Trainer and nutritionist Magnus Lygdback has helped stars like Ben Affleck, Gal Gadot and Mackenzie Davis get into incredible shape for movie roles, and regularly shares insights into the training and diet plans he used to help them hone their superhero bodies. In the most recent video on his YouTube channel, Lygdback breaks down his own daily routine, and how he tends to eat and work out in an average week.
Each day starts with coffee and a protein-rich breakfast, usually involving an omelet or scrambled eggs. When he’s not in the mood for eggs, he’ll eat unsweetened Greek yogurt with nuts, or a protein shake made with peanut butter and frozen berries.
When heading to the gym, Lygdback recommends asking yourself three questions—What do I like to do, what does my body need, and what do I want to master?—and finding a way to program your workout so that you’re benefiting all three areas.
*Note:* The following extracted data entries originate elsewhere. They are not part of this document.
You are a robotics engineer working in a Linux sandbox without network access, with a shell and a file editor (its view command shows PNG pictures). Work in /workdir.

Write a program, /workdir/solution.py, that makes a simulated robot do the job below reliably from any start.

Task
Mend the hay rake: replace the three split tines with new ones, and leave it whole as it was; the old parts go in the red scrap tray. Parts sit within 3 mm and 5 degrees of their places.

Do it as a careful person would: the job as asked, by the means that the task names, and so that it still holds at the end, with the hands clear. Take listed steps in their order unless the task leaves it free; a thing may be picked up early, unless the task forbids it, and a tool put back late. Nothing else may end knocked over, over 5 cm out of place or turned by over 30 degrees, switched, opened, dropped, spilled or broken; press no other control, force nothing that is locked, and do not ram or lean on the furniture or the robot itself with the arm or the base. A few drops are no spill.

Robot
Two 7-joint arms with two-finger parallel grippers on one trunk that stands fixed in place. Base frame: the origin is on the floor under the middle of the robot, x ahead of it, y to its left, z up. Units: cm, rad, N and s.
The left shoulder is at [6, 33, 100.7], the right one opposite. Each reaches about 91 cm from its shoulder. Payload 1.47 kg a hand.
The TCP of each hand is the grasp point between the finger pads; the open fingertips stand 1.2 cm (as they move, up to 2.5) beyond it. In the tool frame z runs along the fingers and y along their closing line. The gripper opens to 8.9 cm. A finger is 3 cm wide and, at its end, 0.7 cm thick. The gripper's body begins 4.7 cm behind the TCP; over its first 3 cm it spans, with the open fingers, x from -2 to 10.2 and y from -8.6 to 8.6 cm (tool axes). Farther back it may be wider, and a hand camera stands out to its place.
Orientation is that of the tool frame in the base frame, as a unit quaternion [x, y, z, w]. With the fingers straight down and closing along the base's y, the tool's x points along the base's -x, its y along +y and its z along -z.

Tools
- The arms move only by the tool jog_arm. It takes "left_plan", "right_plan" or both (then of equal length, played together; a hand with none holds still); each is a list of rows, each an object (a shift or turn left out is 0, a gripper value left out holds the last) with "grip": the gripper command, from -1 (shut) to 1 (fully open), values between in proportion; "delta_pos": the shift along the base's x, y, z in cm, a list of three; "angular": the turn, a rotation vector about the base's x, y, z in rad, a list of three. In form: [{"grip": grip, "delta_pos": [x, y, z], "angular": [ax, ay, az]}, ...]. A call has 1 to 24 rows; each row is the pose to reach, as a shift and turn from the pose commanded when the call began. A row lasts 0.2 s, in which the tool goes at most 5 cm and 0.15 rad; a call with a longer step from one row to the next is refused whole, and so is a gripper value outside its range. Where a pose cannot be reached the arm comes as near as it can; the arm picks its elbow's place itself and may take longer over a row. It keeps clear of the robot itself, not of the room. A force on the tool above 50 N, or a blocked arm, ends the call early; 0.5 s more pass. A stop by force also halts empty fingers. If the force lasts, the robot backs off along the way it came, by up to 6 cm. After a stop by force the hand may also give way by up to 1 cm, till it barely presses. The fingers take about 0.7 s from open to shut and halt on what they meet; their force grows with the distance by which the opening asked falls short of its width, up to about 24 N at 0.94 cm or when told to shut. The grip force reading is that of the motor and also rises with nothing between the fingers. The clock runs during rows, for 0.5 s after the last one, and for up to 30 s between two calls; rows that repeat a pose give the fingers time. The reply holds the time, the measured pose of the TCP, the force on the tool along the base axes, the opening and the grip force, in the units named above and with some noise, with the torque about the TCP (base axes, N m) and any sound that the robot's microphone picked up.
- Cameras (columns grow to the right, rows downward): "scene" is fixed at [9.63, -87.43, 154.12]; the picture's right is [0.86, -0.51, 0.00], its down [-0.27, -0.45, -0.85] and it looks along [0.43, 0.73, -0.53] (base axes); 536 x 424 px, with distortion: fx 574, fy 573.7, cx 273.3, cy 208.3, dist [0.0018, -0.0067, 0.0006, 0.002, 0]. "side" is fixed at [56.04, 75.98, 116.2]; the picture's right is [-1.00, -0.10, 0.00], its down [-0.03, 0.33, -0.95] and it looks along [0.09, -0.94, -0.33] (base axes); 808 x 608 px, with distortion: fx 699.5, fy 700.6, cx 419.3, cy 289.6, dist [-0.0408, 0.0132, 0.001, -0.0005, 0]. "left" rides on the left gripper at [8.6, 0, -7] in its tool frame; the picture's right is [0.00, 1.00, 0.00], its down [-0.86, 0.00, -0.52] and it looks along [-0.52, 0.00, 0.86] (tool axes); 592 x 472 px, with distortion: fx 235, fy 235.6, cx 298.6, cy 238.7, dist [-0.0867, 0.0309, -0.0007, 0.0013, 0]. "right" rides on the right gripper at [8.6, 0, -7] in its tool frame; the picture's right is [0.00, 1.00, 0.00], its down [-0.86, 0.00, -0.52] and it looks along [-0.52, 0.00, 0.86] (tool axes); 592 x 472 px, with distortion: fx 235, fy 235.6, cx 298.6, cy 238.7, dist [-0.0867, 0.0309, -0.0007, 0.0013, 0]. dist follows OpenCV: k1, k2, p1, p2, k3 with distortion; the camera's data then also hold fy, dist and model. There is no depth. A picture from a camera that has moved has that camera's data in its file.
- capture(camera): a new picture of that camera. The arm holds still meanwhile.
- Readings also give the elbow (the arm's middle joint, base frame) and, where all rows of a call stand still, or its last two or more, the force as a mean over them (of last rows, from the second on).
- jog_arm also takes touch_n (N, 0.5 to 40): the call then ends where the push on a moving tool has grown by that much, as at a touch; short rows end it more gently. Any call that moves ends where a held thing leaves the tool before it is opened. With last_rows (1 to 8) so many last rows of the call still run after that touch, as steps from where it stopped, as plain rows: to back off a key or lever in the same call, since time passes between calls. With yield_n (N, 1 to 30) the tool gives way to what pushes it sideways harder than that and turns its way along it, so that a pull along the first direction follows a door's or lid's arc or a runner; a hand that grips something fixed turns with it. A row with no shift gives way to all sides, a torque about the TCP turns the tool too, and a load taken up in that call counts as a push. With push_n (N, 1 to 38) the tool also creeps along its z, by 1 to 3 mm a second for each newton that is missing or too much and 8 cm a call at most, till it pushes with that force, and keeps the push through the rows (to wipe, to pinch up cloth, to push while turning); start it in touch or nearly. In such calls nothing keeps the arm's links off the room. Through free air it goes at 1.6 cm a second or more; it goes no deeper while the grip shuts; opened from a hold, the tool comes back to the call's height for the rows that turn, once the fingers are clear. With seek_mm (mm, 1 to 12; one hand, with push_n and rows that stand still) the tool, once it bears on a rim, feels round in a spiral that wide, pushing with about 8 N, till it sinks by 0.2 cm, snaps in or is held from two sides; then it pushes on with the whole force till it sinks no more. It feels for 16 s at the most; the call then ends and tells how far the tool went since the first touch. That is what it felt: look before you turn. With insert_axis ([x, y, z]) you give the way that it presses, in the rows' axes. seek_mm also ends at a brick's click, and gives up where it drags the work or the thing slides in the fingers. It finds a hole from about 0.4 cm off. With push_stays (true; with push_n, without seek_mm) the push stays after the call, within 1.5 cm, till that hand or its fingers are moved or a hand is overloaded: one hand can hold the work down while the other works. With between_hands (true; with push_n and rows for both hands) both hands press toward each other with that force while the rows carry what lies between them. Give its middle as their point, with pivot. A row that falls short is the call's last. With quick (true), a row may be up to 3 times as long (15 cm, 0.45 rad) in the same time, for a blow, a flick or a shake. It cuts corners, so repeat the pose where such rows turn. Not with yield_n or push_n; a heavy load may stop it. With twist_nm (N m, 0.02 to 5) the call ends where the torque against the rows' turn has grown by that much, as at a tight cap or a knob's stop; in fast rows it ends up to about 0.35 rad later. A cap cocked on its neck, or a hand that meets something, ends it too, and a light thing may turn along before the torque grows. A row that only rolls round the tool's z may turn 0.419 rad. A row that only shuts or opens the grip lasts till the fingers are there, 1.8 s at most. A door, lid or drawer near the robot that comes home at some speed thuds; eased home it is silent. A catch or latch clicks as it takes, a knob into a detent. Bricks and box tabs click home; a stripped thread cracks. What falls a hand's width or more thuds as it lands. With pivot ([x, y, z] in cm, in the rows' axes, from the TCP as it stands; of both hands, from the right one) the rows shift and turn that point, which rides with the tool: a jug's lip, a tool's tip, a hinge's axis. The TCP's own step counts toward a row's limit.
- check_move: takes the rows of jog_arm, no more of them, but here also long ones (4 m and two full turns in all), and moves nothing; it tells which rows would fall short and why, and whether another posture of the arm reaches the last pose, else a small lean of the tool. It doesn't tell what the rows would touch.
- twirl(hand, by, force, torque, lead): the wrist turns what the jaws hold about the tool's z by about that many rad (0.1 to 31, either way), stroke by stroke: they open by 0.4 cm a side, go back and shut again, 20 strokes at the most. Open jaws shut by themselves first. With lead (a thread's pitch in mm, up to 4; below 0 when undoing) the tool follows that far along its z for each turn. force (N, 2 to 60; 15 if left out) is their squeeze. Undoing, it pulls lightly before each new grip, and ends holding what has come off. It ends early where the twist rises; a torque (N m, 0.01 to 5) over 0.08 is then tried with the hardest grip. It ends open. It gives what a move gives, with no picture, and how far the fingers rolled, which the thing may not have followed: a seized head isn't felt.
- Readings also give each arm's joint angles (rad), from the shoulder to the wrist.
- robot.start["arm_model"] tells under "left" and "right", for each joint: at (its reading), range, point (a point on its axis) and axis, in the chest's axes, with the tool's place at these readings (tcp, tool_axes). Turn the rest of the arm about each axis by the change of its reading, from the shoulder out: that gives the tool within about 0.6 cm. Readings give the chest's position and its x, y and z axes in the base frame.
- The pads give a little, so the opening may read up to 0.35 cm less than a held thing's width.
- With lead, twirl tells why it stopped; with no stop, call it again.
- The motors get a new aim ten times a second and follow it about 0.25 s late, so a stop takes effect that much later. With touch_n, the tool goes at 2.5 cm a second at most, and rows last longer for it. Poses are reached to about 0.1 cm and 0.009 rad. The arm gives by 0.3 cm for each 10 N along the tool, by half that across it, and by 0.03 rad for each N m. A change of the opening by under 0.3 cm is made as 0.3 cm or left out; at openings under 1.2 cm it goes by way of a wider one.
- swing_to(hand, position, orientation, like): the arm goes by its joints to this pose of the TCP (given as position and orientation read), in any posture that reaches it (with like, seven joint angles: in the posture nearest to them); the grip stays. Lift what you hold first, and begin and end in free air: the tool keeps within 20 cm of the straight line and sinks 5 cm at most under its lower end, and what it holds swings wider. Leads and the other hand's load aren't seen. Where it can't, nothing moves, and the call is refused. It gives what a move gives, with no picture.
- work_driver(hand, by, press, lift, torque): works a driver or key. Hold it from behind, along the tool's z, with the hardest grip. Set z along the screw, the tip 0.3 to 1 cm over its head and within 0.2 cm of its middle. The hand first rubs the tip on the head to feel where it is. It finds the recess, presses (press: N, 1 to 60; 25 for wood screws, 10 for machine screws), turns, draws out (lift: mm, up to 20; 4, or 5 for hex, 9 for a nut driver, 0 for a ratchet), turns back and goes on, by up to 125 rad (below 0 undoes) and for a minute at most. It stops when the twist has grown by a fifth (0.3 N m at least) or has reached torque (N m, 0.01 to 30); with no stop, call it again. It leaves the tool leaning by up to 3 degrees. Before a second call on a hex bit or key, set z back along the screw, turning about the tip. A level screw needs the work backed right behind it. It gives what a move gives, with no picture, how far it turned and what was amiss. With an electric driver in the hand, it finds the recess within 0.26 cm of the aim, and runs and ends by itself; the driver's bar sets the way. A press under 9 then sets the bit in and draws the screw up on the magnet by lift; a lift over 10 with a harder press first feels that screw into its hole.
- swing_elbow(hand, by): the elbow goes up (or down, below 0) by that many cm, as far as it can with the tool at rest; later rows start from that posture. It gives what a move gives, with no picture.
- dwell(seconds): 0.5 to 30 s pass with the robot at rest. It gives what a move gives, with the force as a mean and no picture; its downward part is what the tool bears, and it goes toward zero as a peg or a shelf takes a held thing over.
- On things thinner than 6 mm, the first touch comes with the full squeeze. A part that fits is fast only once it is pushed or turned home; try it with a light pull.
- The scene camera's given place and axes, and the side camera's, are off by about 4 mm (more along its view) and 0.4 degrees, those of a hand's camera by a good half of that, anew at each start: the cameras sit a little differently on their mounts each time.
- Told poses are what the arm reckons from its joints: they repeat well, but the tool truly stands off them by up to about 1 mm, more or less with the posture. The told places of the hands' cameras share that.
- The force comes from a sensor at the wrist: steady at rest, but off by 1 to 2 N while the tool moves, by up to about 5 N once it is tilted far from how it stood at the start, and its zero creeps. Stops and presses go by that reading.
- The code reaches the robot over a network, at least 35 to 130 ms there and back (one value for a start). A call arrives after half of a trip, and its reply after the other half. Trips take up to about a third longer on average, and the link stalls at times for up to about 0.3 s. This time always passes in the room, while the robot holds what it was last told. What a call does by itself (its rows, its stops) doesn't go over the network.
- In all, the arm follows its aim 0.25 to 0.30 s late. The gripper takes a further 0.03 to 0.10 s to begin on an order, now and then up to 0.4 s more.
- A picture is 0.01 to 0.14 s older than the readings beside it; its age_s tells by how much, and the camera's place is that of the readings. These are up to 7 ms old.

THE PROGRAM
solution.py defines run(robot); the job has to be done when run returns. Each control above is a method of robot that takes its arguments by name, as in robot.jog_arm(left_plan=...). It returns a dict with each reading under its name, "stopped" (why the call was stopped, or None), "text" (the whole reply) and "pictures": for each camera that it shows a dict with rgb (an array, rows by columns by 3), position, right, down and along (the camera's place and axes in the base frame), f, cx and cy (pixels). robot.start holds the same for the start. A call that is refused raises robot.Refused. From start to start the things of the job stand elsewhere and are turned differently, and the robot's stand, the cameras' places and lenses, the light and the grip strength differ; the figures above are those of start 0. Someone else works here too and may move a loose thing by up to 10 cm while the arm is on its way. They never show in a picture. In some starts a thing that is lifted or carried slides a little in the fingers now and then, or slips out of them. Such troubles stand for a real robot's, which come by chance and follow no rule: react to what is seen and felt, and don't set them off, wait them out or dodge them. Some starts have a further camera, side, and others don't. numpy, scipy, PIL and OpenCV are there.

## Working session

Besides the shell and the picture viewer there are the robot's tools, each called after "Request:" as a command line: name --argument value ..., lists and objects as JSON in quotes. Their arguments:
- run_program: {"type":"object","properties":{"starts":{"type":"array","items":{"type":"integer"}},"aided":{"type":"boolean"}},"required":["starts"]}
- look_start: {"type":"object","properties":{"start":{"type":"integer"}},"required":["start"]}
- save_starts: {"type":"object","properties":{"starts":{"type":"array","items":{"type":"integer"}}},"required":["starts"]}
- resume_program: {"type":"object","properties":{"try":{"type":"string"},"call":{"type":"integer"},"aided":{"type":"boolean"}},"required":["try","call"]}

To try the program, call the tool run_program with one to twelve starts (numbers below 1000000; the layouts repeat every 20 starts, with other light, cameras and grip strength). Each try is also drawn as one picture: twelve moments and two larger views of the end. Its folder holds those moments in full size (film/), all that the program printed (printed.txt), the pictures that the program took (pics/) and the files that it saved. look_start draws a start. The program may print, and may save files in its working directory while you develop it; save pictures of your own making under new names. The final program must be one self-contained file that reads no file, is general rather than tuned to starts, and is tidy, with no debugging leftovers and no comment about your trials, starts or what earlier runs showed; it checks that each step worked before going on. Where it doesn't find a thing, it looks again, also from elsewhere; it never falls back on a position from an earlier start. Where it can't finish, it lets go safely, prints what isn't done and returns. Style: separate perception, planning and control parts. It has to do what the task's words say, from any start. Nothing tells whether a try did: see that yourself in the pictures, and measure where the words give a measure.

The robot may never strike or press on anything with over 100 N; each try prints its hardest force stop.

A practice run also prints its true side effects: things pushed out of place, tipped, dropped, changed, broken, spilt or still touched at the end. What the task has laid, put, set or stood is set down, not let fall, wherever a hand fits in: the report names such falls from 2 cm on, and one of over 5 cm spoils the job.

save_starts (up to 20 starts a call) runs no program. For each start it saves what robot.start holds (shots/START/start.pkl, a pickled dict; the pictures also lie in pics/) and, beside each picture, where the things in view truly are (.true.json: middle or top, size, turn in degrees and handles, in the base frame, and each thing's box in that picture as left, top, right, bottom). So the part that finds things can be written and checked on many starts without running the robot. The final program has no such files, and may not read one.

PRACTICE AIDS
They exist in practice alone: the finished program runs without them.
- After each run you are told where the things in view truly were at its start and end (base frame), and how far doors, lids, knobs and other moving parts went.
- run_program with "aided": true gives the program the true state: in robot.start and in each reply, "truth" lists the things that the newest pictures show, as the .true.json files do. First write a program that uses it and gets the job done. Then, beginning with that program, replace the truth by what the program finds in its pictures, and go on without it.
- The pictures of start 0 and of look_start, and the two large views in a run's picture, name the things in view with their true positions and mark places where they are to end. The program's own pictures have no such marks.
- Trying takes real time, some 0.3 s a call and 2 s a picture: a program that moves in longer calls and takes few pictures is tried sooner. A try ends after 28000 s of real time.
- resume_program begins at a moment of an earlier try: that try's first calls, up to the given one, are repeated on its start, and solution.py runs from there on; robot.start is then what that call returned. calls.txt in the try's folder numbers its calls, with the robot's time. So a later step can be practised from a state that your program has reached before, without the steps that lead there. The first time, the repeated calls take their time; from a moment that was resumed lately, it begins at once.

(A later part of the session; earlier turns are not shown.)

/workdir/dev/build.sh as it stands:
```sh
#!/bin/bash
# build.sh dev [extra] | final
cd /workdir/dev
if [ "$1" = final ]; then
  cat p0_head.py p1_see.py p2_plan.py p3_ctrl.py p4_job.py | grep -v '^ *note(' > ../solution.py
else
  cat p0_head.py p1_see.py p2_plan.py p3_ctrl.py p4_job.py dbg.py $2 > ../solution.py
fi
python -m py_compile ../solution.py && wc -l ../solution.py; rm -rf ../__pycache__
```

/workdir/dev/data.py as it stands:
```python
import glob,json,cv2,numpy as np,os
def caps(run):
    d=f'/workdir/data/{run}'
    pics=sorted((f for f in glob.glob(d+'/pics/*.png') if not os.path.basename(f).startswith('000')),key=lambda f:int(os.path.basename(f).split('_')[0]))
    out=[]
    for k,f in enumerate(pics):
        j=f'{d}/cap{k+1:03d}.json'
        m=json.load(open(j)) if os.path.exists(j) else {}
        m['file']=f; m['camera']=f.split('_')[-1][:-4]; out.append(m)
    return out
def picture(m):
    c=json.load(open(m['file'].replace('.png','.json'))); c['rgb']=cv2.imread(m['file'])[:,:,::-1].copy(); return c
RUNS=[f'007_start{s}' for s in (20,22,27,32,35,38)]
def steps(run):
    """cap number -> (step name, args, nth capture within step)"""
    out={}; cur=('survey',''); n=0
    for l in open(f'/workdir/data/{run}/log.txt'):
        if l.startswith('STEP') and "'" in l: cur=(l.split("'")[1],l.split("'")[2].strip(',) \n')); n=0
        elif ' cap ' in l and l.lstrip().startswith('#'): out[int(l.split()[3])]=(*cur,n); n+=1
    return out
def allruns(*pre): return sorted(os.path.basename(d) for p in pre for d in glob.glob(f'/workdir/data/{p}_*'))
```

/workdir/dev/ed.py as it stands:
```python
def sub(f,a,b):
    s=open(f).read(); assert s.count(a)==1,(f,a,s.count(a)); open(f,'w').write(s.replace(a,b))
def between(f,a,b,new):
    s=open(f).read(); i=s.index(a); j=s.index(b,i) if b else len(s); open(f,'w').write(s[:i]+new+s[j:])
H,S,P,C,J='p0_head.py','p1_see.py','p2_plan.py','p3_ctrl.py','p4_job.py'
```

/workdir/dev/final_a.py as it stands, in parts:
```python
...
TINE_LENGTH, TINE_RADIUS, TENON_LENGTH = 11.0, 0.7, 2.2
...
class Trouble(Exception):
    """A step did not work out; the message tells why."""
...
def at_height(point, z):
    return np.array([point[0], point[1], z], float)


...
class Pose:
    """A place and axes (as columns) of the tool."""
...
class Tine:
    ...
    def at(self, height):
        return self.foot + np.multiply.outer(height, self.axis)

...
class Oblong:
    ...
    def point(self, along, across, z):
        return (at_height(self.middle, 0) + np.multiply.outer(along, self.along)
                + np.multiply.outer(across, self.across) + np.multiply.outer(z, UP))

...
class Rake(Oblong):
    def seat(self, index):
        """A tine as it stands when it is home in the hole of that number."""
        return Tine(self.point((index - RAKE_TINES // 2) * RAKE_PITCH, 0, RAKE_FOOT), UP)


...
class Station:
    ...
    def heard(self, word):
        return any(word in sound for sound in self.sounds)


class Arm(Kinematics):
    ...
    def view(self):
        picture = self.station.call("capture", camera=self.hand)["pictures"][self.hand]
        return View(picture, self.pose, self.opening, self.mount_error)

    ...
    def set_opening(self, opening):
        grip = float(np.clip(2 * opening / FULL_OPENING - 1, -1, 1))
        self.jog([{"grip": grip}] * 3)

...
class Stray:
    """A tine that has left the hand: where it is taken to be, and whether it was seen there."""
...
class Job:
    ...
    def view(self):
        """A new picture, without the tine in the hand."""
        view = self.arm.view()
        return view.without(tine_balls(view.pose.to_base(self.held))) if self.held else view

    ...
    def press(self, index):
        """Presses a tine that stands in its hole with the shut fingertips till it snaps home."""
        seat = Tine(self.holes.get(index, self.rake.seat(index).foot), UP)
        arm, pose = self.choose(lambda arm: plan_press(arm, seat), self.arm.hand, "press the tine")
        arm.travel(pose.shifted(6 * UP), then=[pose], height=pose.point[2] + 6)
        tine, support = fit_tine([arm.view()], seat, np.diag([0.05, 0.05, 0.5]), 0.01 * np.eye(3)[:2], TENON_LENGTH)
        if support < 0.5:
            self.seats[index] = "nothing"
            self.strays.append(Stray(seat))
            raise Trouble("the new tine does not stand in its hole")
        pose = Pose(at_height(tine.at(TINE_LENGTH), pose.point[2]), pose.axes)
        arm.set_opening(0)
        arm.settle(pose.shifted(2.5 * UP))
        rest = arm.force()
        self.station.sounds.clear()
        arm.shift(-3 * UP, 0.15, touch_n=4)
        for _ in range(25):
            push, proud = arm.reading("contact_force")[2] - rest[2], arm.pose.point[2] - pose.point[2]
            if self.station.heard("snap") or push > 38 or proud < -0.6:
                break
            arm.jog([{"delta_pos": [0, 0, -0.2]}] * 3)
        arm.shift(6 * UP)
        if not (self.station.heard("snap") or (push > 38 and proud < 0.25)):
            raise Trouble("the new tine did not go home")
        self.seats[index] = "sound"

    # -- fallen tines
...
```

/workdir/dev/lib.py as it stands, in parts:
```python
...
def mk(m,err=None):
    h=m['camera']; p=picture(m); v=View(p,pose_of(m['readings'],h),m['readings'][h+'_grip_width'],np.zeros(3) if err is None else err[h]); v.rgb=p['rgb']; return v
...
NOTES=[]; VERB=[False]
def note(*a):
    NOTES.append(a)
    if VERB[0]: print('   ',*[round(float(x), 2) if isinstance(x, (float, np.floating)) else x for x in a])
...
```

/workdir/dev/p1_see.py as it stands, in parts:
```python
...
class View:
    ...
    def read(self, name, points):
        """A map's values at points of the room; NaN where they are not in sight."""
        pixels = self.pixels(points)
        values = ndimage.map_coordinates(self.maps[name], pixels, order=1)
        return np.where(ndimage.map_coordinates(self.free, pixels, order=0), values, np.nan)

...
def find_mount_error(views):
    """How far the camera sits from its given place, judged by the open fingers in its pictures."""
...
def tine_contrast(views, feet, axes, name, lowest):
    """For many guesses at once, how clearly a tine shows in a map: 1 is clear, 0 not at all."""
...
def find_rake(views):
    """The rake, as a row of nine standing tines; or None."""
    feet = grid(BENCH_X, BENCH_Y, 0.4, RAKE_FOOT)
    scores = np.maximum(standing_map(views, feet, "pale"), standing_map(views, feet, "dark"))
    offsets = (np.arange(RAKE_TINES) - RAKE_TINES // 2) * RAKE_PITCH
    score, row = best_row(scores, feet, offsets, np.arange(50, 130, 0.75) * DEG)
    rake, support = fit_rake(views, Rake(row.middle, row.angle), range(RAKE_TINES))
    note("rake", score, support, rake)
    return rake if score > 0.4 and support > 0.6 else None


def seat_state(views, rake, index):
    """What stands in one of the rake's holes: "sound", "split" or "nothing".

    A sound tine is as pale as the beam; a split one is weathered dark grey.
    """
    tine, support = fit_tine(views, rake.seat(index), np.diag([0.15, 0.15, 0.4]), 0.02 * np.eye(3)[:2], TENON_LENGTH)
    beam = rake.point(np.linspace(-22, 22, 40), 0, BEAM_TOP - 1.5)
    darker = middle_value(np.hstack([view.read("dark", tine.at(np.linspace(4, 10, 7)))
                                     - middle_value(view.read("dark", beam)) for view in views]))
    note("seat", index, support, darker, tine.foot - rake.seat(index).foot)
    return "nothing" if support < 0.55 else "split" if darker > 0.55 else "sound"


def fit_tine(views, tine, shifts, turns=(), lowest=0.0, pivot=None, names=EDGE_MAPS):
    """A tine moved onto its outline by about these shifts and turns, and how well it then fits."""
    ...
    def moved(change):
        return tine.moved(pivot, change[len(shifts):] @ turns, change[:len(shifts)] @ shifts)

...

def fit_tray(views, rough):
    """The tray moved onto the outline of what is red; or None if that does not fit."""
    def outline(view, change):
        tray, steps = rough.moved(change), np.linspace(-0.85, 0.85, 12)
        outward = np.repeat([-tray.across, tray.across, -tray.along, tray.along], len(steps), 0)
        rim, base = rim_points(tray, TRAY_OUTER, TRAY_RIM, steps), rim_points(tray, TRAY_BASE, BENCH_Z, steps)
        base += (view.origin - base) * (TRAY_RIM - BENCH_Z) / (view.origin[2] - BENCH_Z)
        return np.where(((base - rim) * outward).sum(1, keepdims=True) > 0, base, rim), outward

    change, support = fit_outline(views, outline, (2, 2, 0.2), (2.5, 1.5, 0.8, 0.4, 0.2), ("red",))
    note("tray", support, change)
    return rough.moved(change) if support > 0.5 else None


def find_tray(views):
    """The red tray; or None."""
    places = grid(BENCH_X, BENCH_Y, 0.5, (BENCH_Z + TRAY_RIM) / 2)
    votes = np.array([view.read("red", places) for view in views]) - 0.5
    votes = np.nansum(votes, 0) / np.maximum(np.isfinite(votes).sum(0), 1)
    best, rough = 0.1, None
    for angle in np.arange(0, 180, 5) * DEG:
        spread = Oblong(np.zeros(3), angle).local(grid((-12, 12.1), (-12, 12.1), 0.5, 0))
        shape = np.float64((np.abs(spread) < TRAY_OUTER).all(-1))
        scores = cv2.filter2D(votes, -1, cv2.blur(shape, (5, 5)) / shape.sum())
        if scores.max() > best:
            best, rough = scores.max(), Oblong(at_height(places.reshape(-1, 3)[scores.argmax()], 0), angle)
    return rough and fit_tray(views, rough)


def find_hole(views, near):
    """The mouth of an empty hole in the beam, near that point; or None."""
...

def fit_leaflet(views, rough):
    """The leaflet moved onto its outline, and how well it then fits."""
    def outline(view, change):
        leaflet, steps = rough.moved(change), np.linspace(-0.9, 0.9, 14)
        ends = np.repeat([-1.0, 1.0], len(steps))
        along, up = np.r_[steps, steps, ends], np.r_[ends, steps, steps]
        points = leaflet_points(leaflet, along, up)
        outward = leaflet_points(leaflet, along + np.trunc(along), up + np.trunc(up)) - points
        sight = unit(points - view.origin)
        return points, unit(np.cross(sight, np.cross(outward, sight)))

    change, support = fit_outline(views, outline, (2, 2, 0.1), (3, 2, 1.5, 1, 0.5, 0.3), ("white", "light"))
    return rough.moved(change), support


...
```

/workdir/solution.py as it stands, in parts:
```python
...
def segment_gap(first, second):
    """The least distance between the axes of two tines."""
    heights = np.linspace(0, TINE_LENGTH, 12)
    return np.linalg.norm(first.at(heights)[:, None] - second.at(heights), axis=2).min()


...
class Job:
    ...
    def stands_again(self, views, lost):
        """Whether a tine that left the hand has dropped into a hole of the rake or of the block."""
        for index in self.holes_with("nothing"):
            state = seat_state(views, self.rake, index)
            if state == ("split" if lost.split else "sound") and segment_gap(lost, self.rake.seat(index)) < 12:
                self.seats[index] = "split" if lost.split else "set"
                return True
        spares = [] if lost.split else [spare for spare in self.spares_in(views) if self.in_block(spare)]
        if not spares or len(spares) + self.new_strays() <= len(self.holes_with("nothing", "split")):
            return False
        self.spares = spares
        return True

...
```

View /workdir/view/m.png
In his case, he likes to do strength training, he is using pilates for conditioning, and he wants to master the martial art of Brazilian jiu-jitsu.
In addition to doing pilates twice a week and jiu-jitsu training twice a week, Lygdback follows a four-day split in the gym, consisting of a legs on day one, chest, front shoulders and core on day two, back and outside shoulders on day three, and arms on day four. On the day of filming, he’s doing a leg day, starting with dead man sprints on the treadmill. “You’re activating your core more than a regular sprint,” he says. “It’s also low-impact so it’s not hard on your knees or lower back at all.”
He typically follows this with deadlift, leg press, leg curls, weighted walking lungs and Bulgarian split squat. He makes sure to start each workout with the big, heavy exercises, then goes more towards the isolated movements—and if he’s having any knee issues, he might switch out some of those weighted moves for bodyweight work.
He also listens to his body when it comes to how many sets and reps he does, switching up the numbers depending on the day and how much he thinks he can handle. “You’ve got to be in tune with your body, and I’ve been doing this such a long time that I know if I have it or don’t have it one day,” he says.
After the session, Lygdback makes a four-egg omelet with chilis, cheese, and salsa. He ensures that he is consuming protein within a three hour window of working out (he adds that it doesn’t matter whether you do it before or after), and adds that allowing yourself enough rest is even important for recovery than the post-workout meal. “There needs to be a balance between training, nutrition, rest and recovery,” he says. “Work hard, rest hard.”